Independent of how an agent authenticates, every org has one switch that decides whether AI agents may change anything: Settings → Tokens → MCP access mode.
ModeEffect
Read-write (default)Agents can use the full tool surface, including mutating actions.
Read-onlyAgents can inspect, never mutate.
Read-only is enforced on both surfaces an agent could use, so it can’t be routed around:
  • On the MCP endpoint, write tools are dropped from tools/list and refused at tools/call with a tool-error the agent can surface.
  • On the cluster proxy, the same credential can otherwise reach Radar’s REST and WebSocket API directly, so mutating HTTP methods and exec / attach / port-forward sessions are refused with a 403.
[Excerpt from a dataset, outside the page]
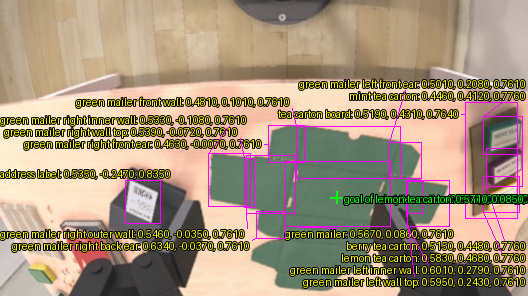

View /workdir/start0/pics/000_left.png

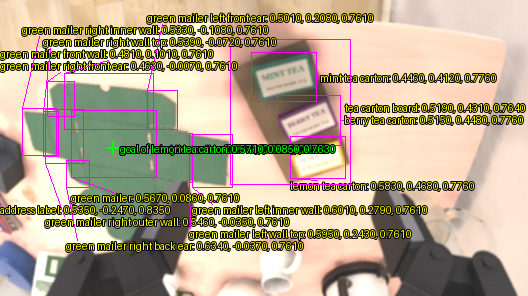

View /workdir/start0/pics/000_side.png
The mode keys on the credential AI agents use - PATs and OAuth grants. Browser (cookie) sessions are never gated by it, so an owner who sets read-only can still operate clusters through the UI.
It’s fail-safe by design: a tool with no read-only annotation, or a name no connected cluster advertises, is treated as a write and hidden. The call-time gate also keys off the specific cluster a call dispatches to, so a mixed-version fleet can’t be used to slip a write past a read-only annotation on a different cluster.

Auditing

MCP activity lands in the audit log: each tool call is recorded as an audit event, alongside grant create / revoke, so you can answer which agent did what, where, and when.